Lean on your family and accept their support, it's very easy to grin and bear it but you really shouldn't feel embarrassed and they might be relieved to find out whats wrong, often family worry more when they suspect somethings wrong but they aren't told what.

I buy a bottle of Hibiscrub from the chemist and use it to wash infected areas. I don't use deoderant on infected areas but you can spray it elsewhere and also use natural products like teatree oil range. I could go on and on but I'll leave it at that for now. If you have anything you'd like to ask or you just need to vent some steam just pm me:)

lockman

laylaw wrote: »

Hi all, i'm so glad i came across this thread. I was just diagnosed with HS last week, although i've been suffering for a few years. I'm currently 24, and this diagnosis has definitly knocked the wind out of me.

It took me years to gain courage to see my doctor about it, (currently in both armpits) and from reading other people's stories I guess i'm lucky that my doctor was able to diagnose it within a month of my initial visit.

I have an appointment coming up soon in vincents and i'm not quite sure what to expect. As far as i know its just a consultation to asses the situation, but i'm quite nervous about it.

Another thing i'm anxious about is the social aspects of this condition, how do i tell my family i have it? (They have had no idea about my suffering for years) Am I to wear clothes with sleeves for the rest of my life? What can i use instead of deoderants and whatnot.

I don't think i've ever been upset about anything in my life as much as i am about this, and to learn that there is currently no cure doesn't help. How or what is the best way to come to terms with this, as i'm really struggling with it.

Hi laylaw,

Sorry to hear of your diagnosis.

Glad that you found this thread. I just wanted to add a little to what Pumpkin Seeds has said.

I was also too embarassed to go to see my GP for a long time. Wish i'd done it sooner rather than later. Rest assured that the people you will get to see at St Vincent's are there to help you, and they will have experience in treating this condition. No need to be nervous in meeting and seeing them. They are professionals and will do their best to aid and assist you.

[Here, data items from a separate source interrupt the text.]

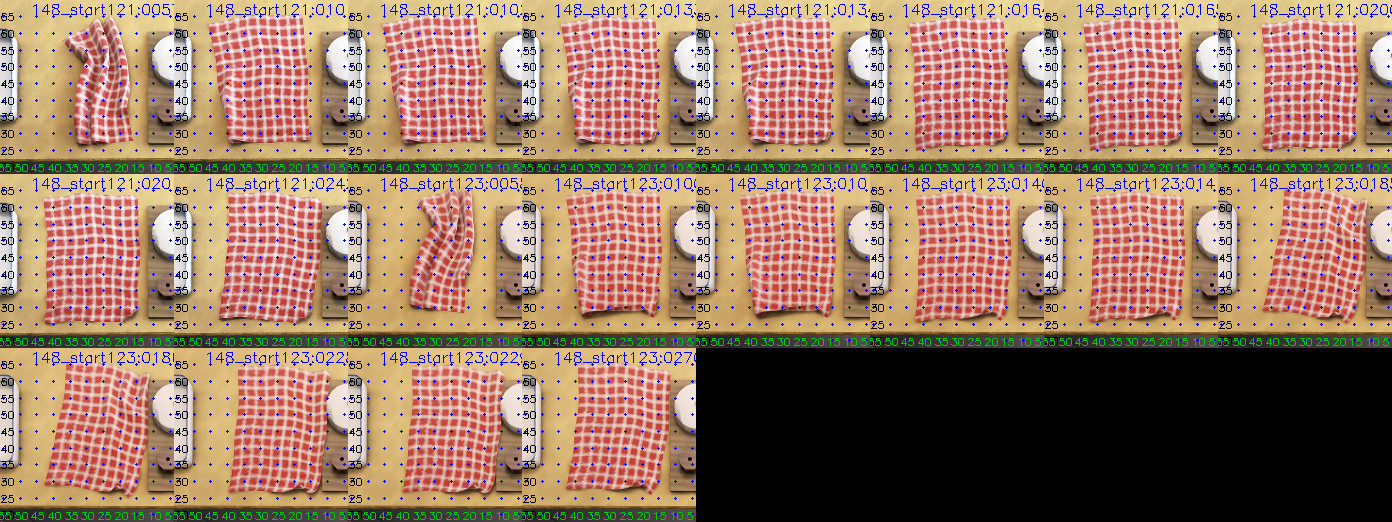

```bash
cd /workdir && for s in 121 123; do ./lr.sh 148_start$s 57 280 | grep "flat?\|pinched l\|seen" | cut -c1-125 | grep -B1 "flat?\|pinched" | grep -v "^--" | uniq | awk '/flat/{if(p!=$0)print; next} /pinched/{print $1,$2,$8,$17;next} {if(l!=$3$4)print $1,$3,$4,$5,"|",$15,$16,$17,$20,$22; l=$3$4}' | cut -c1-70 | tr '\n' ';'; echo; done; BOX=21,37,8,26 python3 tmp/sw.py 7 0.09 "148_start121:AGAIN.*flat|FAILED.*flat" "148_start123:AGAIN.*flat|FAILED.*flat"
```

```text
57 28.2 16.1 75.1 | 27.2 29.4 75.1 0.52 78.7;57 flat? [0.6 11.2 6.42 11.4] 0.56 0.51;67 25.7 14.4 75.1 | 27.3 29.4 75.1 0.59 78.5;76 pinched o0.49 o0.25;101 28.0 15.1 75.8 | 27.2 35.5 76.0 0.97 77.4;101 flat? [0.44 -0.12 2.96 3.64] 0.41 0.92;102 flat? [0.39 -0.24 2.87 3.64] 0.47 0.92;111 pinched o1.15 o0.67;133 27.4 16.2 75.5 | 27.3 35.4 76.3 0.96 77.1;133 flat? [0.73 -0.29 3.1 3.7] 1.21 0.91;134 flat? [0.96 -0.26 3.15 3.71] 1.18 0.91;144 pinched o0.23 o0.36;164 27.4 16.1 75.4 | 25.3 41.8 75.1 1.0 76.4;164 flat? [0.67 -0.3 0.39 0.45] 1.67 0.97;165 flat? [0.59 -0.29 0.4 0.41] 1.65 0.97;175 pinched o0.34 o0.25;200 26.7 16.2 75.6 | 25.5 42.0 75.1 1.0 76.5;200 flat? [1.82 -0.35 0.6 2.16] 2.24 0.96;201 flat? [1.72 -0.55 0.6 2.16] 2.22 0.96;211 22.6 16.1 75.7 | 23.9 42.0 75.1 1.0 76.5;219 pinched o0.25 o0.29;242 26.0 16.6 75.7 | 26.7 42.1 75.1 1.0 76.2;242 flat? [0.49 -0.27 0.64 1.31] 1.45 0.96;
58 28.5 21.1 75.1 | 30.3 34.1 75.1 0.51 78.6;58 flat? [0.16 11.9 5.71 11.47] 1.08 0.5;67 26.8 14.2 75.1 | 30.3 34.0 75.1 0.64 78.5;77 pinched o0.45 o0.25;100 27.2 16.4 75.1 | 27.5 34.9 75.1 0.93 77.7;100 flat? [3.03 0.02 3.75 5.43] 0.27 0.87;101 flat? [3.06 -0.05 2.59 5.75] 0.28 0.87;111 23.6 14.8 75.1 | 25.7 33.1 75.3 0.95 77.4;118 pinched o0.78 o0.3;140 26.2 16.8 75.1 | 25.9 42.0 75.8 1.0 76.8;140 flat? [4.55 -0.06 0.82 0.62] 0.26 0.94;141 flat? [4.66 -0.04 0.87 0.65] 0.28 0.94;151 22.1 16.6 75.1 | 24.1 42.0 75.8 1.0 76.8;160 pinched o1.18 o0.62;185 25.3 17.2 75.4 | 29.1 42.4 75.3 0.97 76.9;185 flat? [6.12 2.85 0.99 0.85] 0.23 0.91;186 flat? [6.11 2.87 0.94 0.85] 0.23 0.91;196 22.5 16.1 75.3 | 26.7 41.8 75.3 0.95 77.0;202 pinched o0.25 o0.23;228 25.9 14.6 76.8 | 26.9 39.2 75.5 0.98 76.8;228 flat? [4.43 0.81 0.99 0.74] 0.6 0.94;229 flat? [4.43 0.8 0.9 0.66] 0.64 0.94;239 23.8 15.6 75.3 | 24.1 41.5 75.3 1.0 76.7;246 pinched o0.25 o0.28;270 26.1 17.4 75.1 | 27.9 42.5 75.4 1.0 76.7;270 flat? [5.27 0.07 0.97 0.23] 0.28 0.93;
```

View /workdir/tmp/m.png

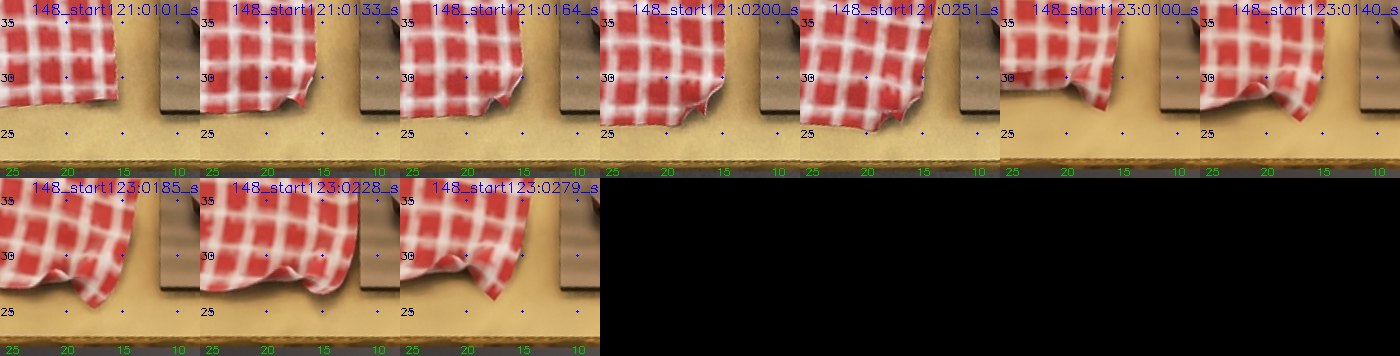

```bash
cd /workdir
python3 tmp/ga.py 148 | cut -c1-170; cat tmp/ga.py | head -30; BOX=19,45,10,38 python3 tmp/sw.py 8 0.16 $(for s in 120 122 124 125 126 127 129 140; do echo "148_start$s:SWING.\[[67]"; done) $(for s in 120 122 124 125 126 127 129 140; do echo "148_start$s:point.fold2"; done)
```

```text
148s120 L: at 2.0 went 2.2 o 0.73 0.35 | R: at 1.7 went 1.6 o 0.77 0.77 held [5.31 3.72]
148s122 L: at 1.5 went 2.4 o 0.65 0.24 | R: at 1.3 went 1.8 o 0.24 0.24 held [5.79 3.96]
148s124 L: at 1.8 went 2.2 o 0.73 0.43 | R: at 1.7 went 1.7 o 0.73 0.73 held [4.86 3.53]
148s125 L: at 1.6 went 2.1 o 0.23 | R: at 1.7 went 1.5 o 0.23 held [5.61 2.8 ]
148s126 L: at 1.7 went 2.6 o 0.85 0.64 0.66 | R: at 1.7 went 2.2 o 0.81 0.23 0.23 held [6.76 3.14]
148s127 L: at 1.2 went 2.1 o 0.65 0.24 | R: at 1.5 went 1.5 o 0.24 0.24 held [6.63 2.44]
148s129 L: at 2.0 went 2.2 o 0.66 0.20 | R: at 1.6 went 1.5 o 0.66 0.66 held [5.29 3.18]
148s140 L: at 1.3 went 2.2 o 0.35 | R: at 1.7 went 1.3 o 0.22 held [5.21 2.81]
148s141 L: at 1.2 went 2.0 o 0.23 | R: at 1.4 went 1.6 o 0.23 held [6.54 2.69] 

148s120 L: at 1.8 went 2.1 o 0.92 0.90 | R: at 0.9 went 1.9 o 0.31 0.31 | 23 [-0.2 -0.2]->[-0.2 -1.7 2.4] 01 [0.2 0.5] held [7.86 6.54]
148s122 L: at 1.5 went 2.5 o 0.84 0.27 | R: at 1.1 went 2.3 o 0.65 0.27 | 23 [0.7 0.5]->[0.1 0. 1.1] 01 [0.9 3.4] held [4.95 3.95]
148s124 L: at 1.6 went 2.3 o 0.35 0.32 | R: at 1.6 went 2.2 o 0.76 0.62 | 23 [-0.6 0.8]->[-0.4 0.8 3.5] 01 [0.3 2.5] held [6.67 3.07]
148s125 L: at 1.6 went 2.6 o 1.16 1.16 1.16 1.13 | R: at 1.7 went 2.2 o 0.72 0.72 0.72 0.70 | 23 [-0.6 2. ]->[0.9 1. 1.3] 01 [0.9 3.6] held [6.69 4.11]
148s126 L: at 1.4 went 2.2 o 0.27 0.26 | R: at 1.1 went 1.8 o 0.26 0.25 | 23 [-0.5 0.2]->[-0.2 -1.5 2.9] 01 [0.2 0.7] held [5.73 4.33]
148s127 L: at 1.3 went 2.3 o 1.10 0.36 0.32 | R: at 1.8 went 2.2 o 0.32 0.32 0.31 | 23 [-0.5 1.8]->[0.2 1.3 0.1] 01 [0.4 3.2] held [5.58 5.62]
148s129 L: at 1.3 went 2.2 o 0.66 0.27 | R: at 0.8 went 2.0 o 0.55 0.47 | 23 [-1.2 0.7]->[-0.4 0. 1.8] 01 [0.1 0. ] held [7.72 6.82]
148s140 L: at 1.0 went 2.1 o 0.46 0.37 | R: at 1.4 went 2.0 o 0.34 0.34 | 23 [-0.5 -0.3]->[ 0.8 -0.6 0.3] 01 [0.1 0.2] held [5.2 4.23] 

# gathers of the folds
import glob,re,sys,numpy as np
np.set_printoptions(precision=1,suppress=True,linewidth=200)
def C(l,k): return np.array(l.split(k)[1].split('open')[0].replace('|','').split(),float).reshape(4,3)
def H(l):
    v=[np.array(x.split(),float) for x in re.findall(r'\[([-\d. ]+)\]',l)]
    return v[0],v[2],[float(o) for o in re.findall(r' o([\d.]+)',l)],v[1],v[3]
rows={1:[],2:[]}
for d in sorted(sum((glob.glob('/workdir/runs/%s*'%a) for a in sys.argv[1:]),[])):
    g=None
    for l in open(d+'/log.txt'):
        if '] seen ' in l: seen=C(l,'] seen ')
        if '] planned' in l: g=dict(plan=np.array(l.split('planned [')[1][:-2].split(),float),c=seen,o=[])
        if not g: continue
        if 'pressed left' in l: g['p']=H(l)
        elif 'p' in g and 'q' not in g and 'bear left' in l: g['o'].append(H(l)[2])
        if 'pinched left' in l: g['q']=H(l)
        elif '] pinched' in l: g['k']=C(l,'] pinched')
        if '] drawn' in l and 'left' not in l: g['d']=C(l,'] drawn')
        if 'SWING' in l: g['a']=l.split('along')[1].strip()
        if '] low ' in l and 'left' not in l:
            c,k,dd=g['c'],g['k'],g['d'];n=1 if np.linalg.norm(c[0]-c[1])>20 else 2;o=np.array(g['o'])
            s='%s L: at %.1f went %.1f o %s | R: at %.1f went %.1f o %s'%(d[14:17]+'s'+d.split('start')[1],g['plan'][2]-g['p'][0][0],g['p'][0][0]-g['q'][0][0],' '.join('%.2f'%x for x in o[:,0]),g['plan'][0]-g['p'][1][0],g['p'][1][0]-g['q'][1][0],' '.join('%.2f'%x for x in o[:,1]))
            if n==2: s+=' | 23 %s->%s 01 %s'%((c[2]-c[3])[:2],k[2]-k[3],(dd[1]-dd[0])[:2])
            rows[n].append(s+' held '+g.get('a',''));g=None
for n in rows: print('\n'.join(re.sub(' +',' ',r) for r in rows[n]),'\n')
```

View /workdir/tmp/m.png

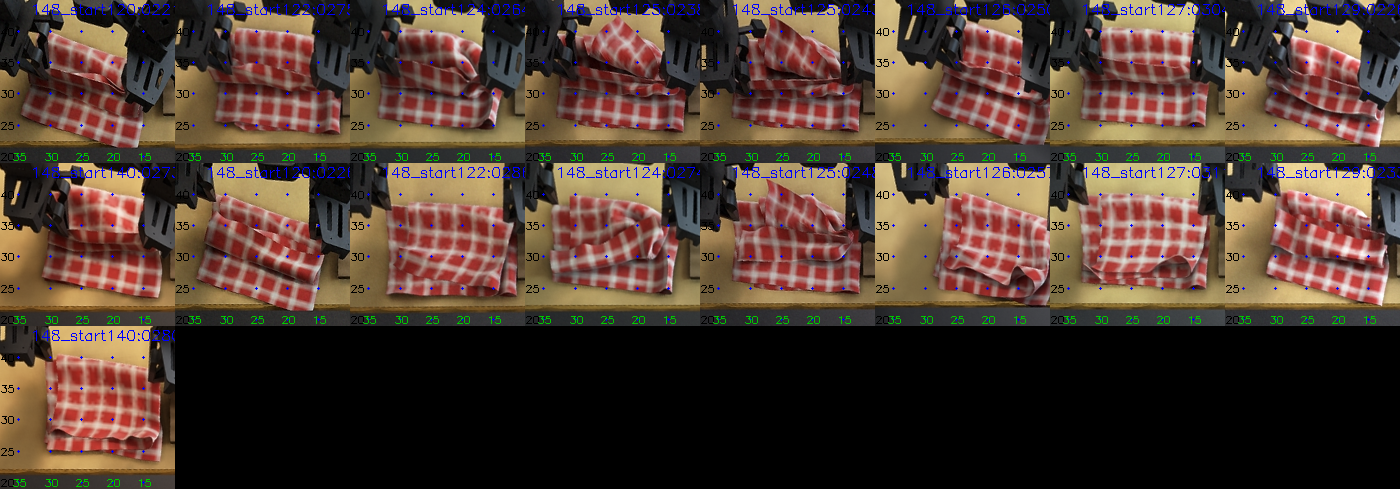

PS has outlined some of the main treatment options available. Like PS, I am stage III and in recent years seem to have hit upon treatments and lifestyle changes that are making a real difference to my life, so much so that besides the HS, I havent felt this good in a long time.

[As an aside, ~75% of HS patients are stage I, ~24% are stage II and ~1% are stage III. Many people at stage I never progress beyond that].

With respect to telling people, I am very open about my HS with those near and dear to me, and you will probably be surprised by how people react to it. All those I have told are very supportive and try and help in whatever way they can.

PS mentioned tea-tree oil products and Hibiscrub - these work well for me too and indeed for many others with HS.

If you want to pm me and ask anything, please feel free to do so,

Best wishes,

meathawk

Hey, I've been on the gluten free diet for about 5 months now having suffered from Chronic HS for about 3 years in both armpits and in the perianal area. After switching to a strict GF diet all clinical symptoms of HS have pretty much vanished. I do however have some scarring and one or two sinus tracts that are finally completely inactive. I still smoke and this does not seem to affect my condition in any way.

Honestly, please consider a gluten free diet. It has literally given me back control of my life. It would appear that, whatever way my digestive tract deals with gluten, it alters normal skin cell function at sites of apocrine glands and this causes the initial lump which then subsequently turns into a cyst. Once gluten was eliminated, the lumps slowly, but surely started to become smaller and I have not had a flare up since. Feel free to ask me any questions!

I would also like to add that I was on the Clindamycin and Rifampicin combo for three months and that was by far the biggest mistake of my life. For several months my digestive system was badly altered (quite possibly because of the clindamycin) and that course of treatment was entirely not worth it and I barely saw any clinical improvement. Infliximab was the next option but immuno-suppression scared the hell out of me so in my last hope I strictly removed all traces of gluten from my life. I know it's situation dependent and everyone has different factors affecting their condition, but it was literally that simple to end my battle with HS.

lockman

Hi Meathawk,

It is refreshing to read a positive story in relation to HS. Delighted to you took the time to share your story with us all. And fingers crossed that you will stay in remission for a long time.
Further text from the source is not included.